Service fees are recognized net of estimated pharmaceutical manufacturer rebates payable to ASO clients using our network of retail pharmacies. Net rebates retained by the Company from pharmaceutical manufacturers resulting from ASO client utilization at retail pharmacies represent compensation for pharmacy services and are reflected as fee revenue. Rebates generally represent a per script amount from the manufacturer and are determined based on scripts filled during the reporting period.

Expenses associated with administrative programs and services are recognized in other operating expenses as incurred.

Mail Order Pharmacy Revenues and Costs

Mail order pharmacy revenues are due and recognized as each prescription is shipped. Mail order pharmacy revenues are presented net of estimated pharmaceutical manufacturer rebates payable to ASO clients that use our mail order business. Rebates are generally determined based on actual prescriptions filled during the reporting period.

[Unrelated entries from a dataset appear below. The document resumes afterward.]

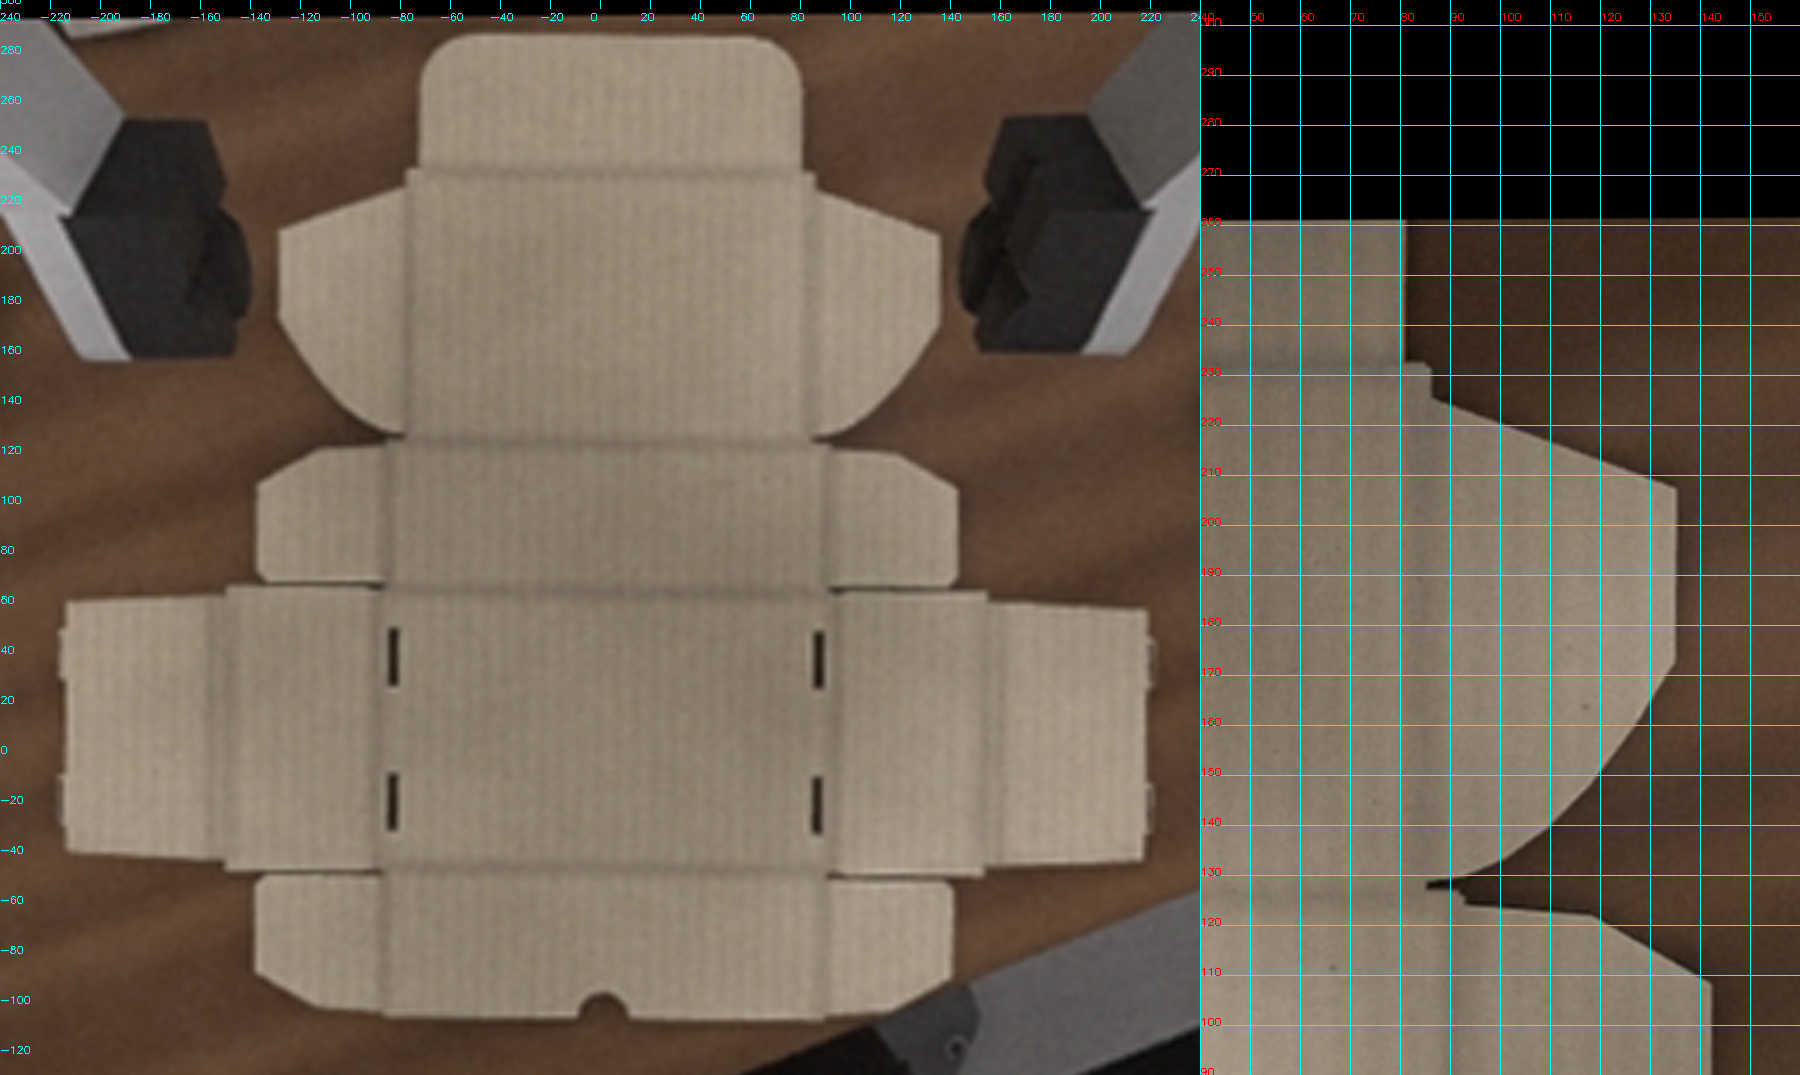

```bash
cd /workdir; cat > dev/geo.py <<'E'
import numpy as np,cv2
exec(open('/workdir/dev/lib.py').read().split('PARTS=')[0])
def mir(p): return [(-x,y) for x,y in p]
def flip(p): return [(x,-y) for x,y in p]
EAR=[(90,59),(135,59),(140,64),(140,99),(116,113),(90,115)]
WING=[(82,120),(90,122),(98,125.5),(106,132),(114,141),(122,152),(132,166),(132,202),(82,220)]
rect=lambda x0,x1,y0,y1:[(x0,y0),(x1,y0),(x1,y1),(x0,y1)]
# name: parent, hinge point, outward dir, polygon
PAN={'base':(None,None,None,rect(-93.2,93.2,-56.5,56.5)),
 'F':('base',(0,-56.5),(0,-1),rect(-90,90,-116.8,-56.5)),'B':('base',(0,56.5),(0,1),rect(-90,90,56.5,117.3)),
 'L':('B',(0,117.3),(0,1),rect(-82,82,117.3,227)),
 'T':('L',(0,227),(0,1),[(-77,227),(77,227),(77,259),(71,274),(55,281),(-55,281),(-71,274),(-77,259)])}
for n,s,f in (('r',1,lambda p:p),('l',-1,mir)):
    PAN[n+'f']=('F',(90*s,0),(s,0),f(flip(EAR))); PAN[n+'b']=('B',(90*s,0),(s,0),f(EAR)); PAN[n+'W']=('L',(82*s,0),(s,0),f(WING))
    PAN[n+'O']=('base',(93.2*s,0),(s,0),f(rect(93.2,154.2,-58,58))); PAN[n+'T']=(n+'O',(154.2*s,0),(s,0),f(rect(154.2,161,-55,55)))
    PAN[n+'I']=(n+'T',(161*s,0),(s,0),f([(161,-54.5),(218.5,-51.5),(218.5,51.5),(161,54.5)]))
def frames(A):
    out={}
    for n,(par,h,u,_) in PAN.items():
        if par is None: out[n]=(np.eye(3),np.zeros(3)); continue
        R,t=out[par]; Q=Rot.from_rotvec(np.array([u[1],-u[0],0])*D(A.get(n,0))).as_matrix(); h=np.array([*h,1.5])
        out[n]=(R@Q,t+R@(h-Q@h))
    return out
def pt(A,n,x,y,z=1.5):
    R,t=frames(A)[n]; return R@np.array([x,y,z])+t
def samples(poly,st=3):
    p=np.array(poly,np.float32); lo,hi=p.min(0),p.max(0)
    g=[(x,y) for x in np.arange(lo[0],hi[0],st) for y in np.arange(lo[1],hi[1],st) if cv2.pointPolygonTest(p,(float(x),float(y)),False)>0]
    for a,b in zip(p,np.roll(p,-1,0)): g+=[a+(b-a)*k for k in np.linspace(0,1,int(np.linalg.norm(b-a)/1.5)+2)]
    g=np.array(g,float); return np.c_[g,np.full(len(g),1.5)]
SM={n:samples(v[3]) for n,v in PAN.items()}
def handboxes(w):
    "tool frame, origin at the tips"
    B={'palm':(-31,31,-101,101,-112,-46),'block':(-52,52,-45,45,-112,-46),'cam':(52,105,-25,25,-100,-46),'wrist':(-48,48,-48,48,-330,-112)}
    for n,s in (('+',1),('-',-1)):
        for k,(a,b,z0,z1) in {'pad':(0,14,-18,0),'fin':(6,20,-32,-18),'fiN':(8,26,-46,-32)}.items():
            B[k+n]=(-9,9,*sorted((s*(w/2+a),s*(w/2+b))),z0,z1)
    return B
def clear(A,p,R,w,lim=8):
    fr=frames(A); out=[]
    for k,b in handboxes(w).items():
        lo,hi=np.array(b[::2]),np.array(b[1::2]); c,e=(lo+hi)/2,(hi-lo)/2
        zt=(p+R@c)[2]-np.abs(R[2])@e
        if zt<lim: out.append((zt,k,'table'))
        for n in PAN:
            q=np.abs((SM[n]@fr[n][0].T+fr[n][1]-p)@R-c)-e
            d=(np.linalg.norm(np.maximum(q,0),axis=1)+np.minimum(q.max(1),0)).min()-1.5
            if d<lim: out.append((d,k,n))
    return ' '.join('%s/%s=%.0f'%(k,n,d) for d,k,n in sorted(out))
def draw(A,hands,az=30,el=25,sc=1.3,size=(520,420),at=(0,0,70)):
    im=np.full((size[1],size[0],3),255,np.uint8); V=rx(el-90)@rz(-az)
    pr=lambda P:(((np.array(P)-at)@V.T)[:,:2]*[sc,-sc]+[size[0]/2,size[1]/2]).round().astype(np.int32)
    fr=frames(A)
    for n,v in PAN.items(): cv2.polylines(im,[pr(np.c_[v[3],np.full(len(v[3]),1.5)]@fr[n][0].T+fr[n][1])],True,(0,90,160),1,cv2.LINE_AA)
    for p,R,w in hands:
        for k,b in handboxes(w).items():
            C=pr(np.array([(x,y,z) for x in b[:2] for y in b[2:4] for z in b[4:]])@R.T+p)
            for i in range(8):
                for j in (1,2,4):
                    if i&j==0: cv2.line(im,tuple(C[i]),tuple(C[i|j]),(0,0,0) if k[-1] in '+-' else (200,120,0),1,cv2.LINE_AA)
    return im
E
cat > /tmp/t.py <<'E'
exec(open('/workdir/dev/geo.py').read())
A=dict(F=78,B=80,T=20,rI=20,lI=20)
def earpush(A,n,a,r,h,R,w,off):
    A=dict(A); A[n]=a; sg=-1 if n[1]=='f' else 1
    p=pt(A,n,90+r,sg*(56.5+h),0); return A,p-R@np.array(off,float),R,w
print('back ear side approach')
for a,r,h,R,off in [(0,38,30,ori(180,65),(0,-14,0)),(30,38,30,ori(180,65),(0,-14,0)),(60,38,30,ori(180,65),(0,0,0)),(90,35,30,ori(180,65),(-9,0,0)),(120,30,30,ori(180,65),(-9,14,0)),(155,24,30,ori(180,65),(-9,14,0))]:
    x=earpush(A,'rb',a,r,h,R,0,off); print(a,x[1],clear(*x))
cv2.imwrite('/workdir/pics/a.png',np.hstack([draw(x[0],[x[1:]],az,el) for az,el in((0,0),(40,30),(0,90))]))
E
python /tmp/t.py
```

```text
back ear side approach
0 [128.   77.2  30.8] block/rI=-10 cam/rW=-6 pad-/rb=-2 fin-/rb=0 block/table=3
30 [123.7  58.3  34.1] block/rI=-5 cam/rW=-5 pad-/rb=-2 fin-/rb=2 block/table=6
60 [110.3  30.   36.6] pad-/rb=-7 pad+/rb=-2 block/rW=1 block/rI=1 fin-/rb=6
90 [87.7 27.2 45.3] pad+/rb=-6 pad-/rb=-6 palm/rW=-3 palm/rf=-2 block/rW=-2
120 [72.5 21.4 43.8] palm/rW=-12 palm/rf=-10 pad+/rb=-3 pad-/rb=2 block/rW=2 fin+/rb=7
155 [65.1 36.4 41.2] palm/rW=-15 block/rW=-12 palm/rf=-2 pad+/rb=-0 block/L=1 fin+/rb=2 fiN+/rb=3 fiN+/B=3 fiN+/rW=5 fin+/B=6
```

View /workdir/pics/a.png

Mail order pharmacy costs are recognized as each prescription is shipped and include the cost of prescriptions sold and other costs to operate this business (including supplies, shipping and handling), net of estimated pharmaceutical rebates from manufacturers for prescriptions filled through our mail order business.

Contract Balances

The following table provides information about receivables and contract liabilities from service and mail order pharmacy contracts with clients. The allowance for doubtful accounts for receivables and the Company’s contract assets were not material as of the dates presented.

(In millions)June 30, 2018December 31, 2017
Receivables, net $ 911 $ 885
Contract liabilities $56$54

Revenue recognized for the three months and six months ended June 30, 2018 and 2017 that was included in the contract liability balance at the beginning of the reporting period was not material.

The amount of revenue recognized for the three months and six months ended June 30, 2018 and 2017 from performance obligations satisfied in prior periods was not material.

The incremental costs of obtaining ASO and mail order pharmacy contracts (such as sales commissions) are expensed as incurred and the Company does not disclose information about remaining performance obligations for these contracts in accordance with elections made by the Company as they are generally short-term with original expected durations of one year or less.